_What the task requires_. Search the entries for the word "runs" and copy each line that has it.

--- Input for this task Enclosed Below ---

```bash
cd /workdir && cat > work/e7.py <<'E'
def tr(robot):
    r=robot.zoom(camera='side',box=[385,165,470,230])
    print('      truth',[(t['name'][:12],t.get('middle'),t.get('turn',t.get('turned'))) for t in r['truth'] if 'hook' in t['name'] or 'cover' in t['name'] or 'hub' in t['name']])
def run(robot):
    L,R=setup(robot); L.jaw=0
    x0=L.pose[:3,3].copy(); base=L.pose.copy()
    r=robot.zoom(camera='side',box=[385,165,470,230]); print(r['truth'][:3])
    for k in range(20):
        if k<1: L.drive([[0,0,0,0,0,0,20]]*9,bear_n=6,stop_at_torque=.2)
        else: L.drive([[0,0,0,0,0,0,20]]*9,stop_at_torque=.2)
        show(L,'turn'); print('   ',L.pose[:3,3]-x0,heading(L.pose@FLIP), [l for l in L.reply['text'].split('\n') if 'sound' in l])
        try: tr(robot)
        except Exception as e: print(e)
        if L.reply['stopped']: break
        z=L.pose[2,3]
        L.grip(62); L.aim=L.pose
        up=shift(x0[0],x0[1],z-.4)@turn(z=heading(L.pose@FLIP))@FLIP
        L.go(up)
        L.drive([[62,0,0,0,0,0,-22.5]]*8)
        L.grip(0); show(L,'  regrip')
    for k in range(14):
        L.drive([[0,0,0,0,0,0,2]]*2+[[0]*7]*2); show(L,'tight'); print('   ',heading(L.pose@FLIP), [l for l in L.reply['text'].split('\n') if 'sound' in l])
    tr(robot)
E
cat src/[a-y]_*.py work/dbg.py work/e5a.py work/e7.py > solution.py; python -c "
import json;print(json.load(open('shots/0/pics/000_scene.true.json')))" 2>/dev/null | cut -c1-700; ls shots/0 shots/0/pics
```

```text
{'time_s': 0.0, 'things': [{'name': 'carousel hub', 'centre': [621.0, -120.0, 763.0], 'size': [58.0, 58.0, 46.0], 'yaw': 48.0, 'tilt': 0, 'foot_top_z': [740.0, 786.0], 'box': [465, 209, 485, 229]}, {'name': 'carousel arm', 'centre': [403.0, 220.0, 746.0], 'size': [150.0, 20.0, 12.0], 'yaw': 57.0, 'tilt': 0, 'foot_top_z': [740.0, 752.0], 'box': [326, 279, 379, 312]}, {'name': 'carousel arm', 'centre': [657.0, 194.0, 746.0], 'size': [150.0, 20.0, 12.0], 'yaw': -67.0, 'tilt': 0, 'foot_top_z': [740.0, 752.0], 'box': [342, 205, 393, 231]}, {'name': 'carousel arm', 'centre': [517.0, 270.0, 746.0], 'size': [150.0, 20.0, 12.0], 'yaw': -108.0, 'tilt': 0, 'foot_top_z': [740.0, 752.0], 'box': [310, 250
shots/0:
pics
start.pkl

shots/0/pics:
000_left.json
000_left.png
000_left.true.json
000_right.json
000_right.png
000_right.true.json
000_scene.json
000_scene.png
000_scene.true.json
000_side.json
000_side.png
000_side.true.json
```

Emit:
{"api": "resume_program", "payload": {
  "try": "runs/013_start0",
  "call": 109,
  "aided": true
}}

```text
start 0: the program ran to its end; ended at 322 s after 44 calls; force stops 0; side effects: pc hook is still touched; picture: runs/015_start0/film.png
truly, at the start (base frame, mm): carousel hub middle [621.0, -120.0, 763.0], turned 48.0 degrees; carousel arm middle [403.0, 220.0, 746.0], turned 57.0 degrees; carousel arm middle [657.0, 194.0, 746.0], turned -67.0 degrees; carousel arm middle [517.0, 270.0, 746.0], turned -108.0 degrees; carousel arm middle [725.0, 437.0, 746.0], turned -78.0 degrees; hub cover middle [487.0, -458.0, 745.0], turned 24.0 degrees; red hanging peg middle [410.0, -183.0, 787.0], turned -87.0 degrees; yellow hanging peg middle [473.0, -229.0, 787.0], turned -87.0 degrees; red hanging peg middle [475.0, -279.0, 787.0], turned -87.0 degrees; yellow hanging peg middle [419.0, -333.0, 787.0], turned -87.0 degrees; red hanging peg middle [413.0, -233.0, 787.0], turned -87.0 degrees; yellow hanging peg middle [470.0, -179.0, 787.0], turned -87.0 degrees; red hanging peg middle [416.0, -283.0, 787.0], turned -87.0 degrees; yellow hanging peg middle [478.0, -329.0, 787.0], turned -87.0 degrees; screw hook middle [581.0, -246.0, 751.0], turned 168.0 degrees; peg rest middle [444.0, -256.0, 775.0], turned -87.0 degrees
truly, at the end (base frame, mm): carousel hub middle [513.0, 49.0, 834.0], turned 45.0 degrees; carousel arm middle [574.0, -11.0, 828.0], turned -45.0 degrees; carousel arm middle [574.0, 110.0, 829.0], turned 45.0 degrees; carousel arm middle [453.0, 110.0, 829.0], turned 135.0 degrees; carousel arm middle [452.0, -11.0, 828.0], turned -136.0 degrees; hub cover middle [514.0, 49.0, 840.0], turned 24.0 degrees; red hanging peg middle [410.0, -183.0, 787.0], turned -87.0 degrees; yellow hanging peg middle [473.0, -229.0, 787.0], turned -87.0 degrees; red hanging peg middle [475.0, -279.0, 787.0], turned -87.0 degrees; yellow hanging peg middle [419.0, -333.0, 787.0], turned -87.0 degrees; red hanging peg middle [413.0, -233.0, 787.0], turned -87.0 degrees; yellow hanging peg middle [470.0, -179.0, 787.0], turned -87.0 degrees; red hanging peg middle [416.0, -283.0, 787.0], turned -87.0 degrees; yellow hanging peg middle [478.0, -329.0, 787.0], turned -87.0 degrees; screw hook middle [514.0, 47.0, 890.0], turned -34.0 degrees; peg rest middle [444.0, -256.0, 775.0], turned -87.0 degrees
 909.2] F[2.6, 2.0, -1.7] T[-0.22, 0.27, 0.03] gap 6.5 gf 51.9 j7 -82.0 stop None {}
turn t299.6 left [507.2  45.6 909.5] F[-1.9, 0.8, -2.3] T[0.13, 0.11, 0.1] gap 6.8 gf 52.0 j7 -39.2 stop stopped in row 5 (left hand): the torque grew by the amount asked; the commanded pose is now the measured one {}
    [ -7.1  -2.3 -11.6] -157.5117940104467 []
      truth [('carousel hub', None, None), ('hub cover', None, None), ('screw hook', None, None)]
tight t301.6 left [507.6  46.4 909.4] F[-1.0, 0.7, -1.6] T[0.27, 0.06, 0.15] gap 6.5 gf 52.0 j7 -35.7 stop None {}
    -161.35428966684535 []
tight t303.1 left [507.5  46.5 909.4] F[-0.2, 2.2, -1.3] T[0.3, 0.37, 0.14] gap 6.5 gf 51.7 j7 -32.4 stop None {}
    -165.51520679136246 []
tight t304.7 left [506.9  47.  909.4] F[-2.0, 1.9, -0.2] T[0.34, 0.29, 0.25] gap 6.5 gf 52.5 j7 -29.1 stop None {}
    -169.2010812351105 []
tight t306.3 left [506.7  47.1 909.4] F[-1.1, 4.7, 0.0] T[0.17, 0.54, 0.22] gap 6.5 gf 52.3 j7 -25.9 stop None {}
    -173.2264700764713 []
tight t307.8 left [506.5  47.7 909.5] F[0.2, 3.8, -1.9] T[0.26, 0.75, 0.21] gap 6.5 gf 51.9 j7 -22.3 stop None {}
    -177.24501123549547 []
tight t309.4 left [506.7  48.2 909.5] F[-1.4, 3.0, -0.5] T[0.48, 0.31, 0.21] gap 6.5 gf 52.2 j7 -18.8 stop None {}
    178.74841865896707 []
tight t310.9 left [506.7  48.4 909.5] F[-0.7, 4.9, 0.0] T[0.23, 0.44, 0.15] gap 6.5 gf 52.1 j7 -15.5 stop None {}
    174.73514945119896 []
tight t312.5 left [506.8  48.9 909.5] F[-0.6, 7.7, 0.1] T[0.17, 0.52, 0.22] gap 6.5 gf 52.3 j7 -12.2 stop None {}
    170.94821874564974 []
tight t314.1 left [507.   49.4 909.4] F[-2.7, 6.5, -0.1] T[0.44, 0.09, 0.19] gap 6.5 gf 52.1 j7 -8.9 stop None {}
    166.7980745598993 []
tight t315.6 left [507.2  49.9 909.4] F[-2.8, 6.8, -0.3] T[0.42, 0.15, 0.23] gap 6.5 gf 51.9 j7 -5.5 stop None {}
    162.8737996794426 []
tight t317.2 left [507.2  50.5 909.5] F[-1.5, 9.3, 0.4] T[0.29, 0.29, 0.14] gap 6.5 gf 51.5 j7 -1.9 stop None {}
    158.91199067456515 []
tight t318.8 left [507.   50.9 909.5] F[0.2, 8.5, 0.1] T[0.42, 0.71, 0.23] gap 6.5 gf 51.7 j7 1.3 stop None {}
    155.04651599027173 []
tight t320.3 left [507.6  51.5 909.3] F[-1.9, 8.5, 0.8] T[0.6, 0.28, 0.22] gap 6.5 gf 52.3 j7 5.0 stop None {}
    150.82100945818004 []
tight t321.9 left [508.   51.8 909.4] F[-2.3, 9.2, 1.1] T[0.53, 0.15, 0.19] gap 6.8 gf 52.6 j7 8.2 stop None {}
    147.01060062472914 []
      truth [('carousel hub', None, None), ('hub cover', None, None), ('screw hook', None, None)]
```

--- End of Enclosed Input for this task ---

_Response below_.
  "try": "runs/013_start0",
start 0: the program ran to its end; ended at 322 s after 44 calls; force stops 0; side effects: pc hook is still touched; picture: runs/015_start0/film.png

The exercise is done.